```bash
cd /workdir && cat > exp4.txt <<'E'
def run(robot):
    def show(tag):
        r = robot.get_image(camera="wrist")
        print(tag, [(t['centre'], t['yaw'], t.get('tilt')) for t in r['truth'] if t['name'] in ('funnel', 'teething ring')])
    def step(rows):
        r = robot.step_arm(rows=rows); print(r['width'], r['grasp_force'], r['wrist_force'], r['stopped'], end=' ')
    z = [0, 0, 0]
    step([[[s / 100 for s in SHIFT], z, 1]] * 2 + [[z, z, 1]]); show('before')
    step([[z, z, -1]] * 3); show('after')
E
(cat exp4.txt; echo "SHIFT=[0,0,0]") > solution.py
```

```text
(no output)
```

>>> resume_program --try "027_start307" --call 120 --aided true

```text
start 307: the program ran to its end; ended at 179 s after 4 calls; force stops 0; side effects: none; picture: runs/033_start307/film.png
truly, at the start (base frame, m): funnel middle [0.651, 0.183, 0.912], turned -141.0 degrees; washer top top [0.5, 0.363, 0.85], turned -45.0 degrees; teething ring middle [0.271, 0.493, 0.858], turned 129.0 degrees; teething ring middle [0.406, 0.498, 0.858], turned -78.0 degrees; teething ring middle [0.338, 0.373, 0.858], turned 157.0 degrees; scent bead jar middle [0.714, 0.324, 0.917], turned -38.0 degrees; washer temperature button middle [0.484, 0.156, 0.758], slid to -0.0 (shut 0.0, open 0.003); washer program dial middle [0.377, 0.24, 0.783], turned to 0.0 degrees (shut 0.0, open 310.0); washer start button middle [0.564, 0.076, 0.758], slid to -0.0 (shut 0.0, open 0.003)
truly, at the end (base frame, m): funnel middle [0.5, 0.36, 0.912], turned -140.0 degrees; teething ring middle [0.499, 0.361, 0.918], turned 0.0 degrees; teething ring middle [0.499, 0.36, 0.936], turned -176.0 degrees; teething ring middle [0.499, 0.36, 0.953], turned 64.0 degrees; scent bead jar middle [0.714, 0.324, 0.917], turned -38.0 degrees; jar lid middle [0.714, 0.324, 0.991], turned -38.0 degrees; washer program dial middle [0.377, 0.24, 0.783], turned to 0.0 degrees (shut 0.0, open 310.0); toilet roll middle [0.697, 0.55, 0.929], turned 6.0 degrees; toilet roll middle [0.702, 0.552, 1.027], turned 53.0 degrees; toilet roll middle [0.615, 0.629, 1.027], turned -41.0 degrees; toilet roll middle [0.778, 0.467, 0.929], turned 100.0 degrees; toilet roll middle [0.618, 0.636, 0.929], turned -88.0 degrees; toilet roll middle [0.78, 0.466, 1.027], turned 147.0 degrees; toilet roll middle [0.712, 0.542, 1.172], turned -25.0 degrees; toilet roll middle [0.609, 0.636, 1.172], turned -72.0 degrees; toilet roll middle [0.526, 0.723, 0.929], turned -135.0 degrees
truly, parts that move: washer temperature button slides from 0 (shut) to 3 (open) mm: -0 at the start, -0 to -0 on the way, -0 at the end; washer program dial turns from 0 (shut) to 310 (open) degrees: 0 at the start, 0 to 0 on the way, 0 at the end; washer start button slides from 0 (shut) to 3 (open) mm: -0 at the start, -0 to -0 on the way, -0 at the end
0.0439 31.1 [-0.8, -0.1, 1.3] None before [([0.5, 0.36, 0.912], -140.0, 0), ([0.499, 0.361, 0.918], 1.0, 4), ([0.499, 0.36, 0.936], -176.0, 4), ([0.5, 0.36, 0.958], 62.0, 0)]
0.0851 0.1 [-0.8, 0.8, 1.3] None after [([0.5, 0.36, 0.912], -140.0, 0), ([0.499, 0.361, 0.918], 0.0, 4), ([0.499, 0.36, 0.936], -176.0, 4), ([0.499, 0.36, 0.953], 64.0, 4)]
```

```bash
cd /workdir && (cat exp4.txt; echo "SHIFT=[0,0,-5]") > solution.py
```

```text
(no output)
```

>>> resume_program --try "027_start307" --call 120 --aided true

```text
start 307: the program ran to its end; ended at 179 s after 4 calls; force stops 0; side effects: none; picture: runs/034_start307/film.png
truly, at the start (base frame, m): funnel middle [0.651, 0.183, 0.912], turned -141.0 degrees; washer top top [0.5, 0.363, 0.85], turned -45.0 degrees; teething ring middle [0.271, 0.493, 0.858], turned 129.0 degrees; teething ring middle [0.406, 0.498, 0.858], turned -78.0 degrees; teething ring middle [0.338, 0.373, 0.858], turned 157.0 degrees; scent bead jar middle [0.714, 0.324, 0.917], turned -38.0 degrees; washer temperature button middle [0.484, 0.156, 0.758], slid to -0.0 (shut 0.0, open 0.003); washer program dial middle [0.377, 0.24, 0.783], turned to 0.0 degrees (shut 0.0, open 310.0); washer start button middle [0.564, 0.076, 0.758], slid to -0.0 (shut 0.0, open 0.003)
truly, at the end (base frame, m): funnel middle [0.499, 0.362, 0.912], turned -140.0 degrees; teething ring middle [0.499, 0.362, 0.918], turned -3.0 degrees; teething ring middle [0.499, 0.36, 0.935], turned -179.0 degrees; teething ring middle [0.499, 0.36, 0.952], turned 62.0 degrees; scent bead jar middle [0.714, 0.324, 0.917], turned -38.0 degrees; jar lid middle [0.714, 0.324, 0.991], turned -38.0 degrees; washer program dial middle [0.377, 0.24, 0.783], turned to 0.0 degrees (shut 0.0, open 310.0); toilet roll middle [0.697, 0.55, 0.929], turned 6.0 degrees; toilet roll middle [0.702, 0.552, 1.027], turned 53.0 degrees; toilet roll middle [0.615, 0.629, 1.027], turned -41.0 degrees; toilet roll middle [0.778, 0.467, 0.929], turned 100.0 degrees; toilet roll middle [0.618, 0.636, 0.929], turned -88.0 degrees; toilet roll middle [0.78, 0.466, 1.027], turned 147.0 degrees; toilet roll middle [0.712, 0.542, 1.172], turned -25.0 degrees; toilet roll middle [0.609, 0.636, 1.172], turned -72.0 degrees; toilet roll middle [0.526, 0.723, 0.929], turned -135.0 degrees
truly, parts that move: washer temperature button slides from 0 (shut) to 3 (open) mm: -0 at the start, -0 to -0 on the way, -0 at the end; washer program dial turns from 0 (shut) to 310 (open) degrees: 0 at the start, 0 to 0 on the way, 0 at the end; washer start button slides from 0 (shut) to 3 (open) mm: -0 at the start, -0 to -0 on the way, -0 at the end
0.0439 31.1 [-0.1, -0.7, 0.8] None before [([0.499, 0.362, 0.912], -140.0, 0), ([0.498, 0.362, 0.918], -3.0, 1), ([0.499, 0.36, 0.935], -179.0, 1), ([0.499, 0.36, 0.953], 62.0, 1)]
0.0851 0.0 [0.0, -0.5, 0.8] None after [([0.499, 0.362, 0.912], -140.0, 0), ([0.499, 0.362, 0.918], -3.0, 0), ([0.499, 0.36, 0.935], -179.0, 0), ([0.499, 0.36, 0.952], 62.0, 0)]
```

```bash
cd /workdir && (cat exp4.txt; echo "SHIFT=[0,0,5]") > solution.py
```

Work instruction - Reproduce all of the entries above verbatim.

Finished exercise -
```bash
cd /workdir && cat > exp4.txt <<'E'
def run(robot):
    def show(tag):
        r = robot.get_image(camera="wrist")
        print(tag, [(t['centre'], t['yaw'], t.get('tilt')) for t in r['truth'] if t['name'] in ('funnel', 'teething ring')])
    def step(rows):
        r = robot.step_arm(rows=rows); print(r['width'], r['grasp_force'], r['wrist_force'], r['stopped'], end=' ')
    z = [0, 0, 0]
    step([[[s / 100 for s in SHIFT], z, 1]] * 2 + [[z, z, 1]]); show('before')
    step([[z, z, -1]] * 3); show('after')
E
(cat exp4.txt; echo "SHIFT=[0,0,0]") > solution.py
```

```text
(no output)
```

>>> resume_program --try "027_start307" --call 120 --aided true

```text
start 307: the program ran to its end; ended at 179 s after 4 calls; force stops 0; side effects: none; picture: runs/033_start307/film.png
truly, at the start (base frame, m): funnel middle [0.651, 0.183, 0.912], turned -141.0 degrees; washer top top [0.5, 0.363, 0.85], turned -45.0 degrees; teething ring middle [0.271, 0.493, 0.858], turned 129.0 degrees; teething ring middle [0.406, 0.498, 0.858], turned -78.0 degrees; teething ring middle [0.338, 0.373, 0.858], turned 157.0 degrees; scent bead jar middle [0.714, 0.324, 0.917], turned -38.0 degrees; washer temperature button middle [0.484, 0.156, 0.758], slid to -0.0 (shut 0.0, open 0.003); washer program dial middle [0.377, 0.24, 0.783], turned to 0.0 degrees (shut 0.0, open 310.0); washer start button middle [0.564, 0.076, 0.758], slid to -0.0 (shut 0.0, open 0.003)
truly, at the end (base frame, m): funnel middle [0.5, 0.36, 0.912], turned -140.0 degrees; teething ring middle [0.499, 0.361, 0.918], turned 0.0 degrees; teething ring middle [0.499, 0.36, 0.936], turned -176.0 degrees; teething ring middle [0.499, 0.36, 0.953], turned 64.0 degrees; scent bead jar middle [0.714, 0.324, 0.917], turned -38.0 degrees; jar lid middle [0.714, 0.324, 0.991], turned -38.0 degrees; washer program dial middle [0.377, 0.24, 0.783], turned to 0.0 degrees (shut 0.0, open 310.0); toilet roll middle [0.697, 0.55, 0.929], turned 6.0 degrees; toilet roll middle [0.702, 0.552, 1.027], turned 53.0 degrees; toilet roll middle [0.615, 0.629, 1.027], turned -41.0 degrees; toilet roll middle [0.778, 0.467, 0.929], turned 100.0 degrees; toilet roll middle [0.618, 0.636, 0.929], turned -88.0 degrees; toilet roll middle [0.78, 0.466, 1.027], turned 147.0 degrees; toilet roll middle [0.712, 0.542, 1.172], turned -25.0 degrees; toilet roll middle [0.609, 0.636, 1.172], turned -72.0 degrees; toilet roll middle [0.526, 0.723, 0.929], turned -135.0 degrees
truly, parts that move: washer temperature button slides from 0 (shut) to 3 (open) mm: -0 at the start, -0 to -0 on the way, -0 at the end; washer program dial turns from 0 (shut) to 310 (open) degrees: 0 at the start, 0 to 0 on the way, 0 at the end; washer start button slides from 0 (shut) to 3 (open) mm: -0 at the start, -0 to -0 on the way, -0 at the end
0.0439 31.1 [-0.8, -0.1, 1.3] None before [([0.5, 0.36, 0.912], -140.0, 0), ([0.499, 0.361, 0.918], 1.0, 4), ([0.499, 0.36, 0.936], -176.0, 4), ([0.5, 0.36, 0.958], 62.0, 0)]
0.0851 0.1 [-0.8, 0.8, 1.3] None after [([0.5, 0.36, 0.912], -140.0, 0), ([0.499, 0.361, 0.918], 0.0, 4), ([0.499, 0.36, 0.936], -176.0, 4), ([0.499, 0.36, 0.953], 64.0, 4)]
```

```bash
cd /workdir && (cat exp4.txt; echo "SHIFT=[0,0,-5]") > solution.py
```

```text
(no output)
```

>>> resume_program --try "027_start307" --call 120 --aided true

```text
start 307: the program ran to its end; ended at 179 s after 4 calls; force stops 0; side effects: none; picture: runs/034_start307/film.png
truly, at the start (base frame, m): funnel middle [0.651, 0.183, 0.912], turned -141.0 degrees; washer top top [0.5, 0.363, 0.85], turned -45.0 degrees; teething ring middle [0.271, 0.493, 0.858], turned 129.0 degrees; teething ring middle [0.406, 0.498, 0.858], turned -78.0 degrees; teething ring middle [0.338, 0.373, 0.858], turned 157.0 degrees; scent bead jar middle [0.714, 0.324, 0.917], turned -38.0 degrees; washer temperature button middle [0.484, 0.156, 0.758], slid to -0.0 (shut 0.0, open 0.003); washer program dial middle [0.377, 0.24, 0.783], turned to 0.0 degrees (shut 0.0, open 310.0); washer start button middle [0.564, 0.076, 0.758], slid to -0.0 (shut 0.0, open 0.003)
truly, at the end (base frame, m): funnel middle [0.499, 0.362, 0.912], turned -140.0 degrees; teething ring middle [0.499, 0.362, 0.918], turned -3.0 degrees; teething ring middle [0.499, 0.36, 0.935], turned -179.0 degrees; teething ring middle [0.499, 0.36, 0.952], turned 62.0 degrees; scent bead jar middle [0.714, 0.324, 0.917], turned -38.0 degrees; jar lid middle [0.714, 0.324, 0.991], turned -38.0 degrees; washer program dial middle [0.377, 0.24, 0.783], turned to 0.0 degrees (shut 0.0, open 310.0); toilet roll middle [0.697, 0.55, 0.929], turned 6.0 degrees; toilet roll middle [0.702, 0.552, 1.027], turned 53.0 degrees; toilet roll middle [0.615, 0.629, 1.027], turned -41.0 degrees; toilet roll middle [0.778, 0.467, 0.929], turned 100.0 degrees; toilet roll middle [0.618, 0.636, 0.929], turned -88.0 degrees; toilet roll middle [0.78, 0.466, 1.027], turned 147.0 degrees; toilet roll middle [0.712, 0.542, 1.172], turned -25.0 degrees; toilet roll middle [0.609, 0.636, 1.172], turned -72.0 degrees; toilet roll middle [0.526, 0.723, 0.929], turned -135.0 degrees
truly, parts that move: washer temperature button slides from 0 (shut) to 3 (open) mm: -0 at the start, -0 to -0 on the way, -0 at the end; washer program dial turns from 0 (shut) to 310 (open) degrees: 0 at the start, 0 to 0 on the way, 0 at the end; washer start button slides from 0 (shut) to 3 (open) mm: -0 at the start, -0 to -0 on the way, -0 at the end
0.0439 31.1 [-0.1, -0.7, 0.8] None before [([0.499, 0.362, 0.912], -140.0, 0), ([0.498, 0.362, 0.918], -3.0, 1), ([0.499, 0.36, 0.935], -179.0, 1), ([0.499, 0.36, 0.953], 62.0, 1)]
0.0851 0.0 [0.0, -0.5, 0.8] None after [([0.499, 0.362, 0.912], -140.0, 0), ([0.499, 0.362, 0.918], -3.0, 0), ([0.499, 0.36, 0.935], -179.0, 0), ([0.499, 0.36, 0.952], 62.0, 0)]
```

```bash
cd /workdir && (cat exp4.txt; echo "SHIFT=[0,0,5]") > solution.py
```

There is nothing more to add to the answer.